Una ciudad que juega junta: cómo se organiza un juego bibliotecario con 17.000 participantes

Arata, Hannah. 2026. “A City That Plays Together: What It Takes to Run a 17,000-Player Library Game.” Programming Librarian, March 20, 2026. https://programminglibrarian.org/articles/what-it-takes-run-17000-player-library-game

Se explica el funcionamiento del Summer Game de la Ann Arbor District Library (AADL), un programa de gamificación comunitaria que ha llegado a movilizar a más de 17.000 participantes en una sola edición. Lo que en origen era una iniciativa de fomento de la lectura se ha convertido en un evento urbano de gran escala que integra juego, biblioteca, ciudad y comunidad en un único sistema participativo.

El juego se desarrolla durante el verano y combina varias dinámicas: lectura tradicional (summer reading), códigos ocultos en espacios físicos de la ciudad (explorer codes) y pistas digitales integradas en el catálogo y la web de la biblioteca (online codes). Esta estructura híbrida permite que personas de todas las edades y niveles de acceso tecnológico participen de diferentes maneras, desde una implicación mínima hasta una experiencia de juego intensiva.

Uno de los aspectos más relevantes es la forma en que el juego se “expande” por el entorno urbano. Los códigos aparecen en lugares tan diversos como parques, escuelas, tiendas, museos o incluso elementos ya existentes del mobiliario urbano, como murales o placas. Esto convierte la ciudad en un tablero de juego distribuido, donde la exploración física y la interacción cultural se integran con la misión bibliotecaria.

El artículo subraya que el éxito del programa depende tanto de la creatividad como de una compleja infraestructura organizativa. Un equipo de unos diez profesionales de la biblioteca diseña las pruebas, genera los “badges” o insignias digitales y coordina la experiencia. A esto se suma la participación de otros departamentos: personal de atención al público, comunicación, mantenimiento y un equipo técnico encargado de garantizar el funcionamiento del sistema digital. El juego, por tanto, no es un añadido periférico, sino una operación institucional transversal.

La planificación es especialmente exigente debido a la escala del proyecto. Algunas partes del juego, como los desafíos basados en el catálogo, requieren una sincronización precisa con los sistemas bibliotecarios, ya que cualquier cambio en los registros podría romper las pistas. Esto obliga a una coordinación constante entre programación, catalogación y diseño de actividades, mostrando cómo la biblioteca se convierte también en una infraestructura tecnológica compleja.

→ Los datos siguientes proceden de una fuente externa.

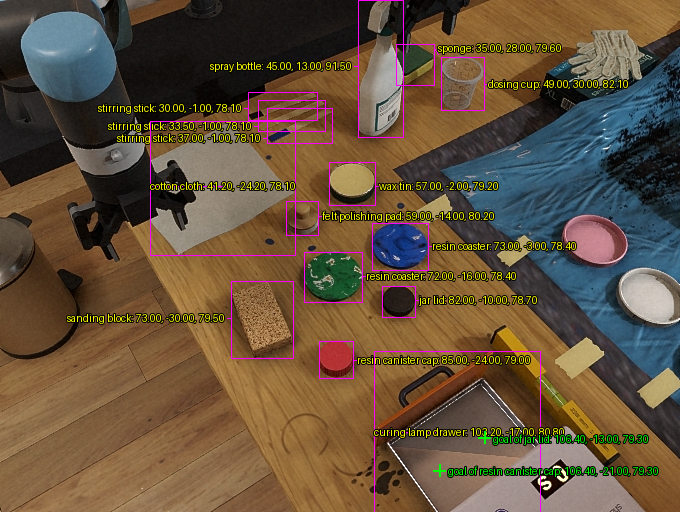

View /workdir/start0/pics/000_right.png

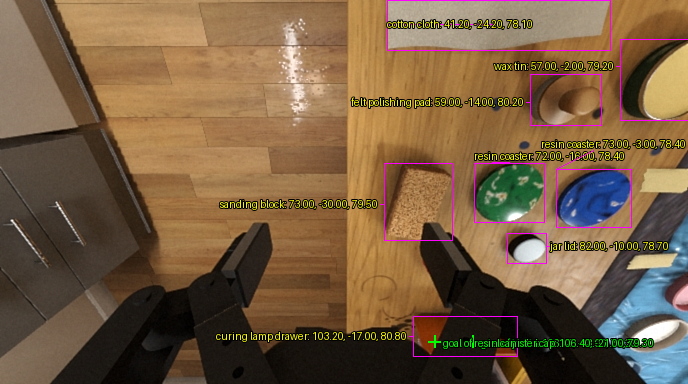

El artículo también destaca el componente social y afectivo del programa. El Summer Game no solo incentiva el uso de la biblioteca, sino que genera identidad comunitaria. Los participantes coleccionan premios, siguen las “drops” semanales de insignias y se implican emocionalmente en el juego. Los objetos físicos (camisetas, pósters, peluches) funcionan como símbolos de pertenencia y refuerzan la visibilidad del proyecto en la vida cotidiana de la ciudad.

Otro elemento importante es la filosofía de inclusión. Aunque el juego utiliza humor, juegos de palabras y acertijos, el equipo intenta evitar barreras lingüísticas excesivas y ofrecer pistas que permitan participar incluso a quienes no dominan el inglés o ciertas referencias culturales. La idea es mantener el reto sin excluir.

Summer Game ha transformado la forma en que la comunidad percibe la biblioteca: ya no solo como un espacio de acceso a libros o servicios, sino como una plataforma de juego, aprendizaje y encuentro social. Este enfoque ha redefinido el verano lector tradicional, convirtiéndolo en una experiencia colectiva, creativa y distribuida por toda la ciudad.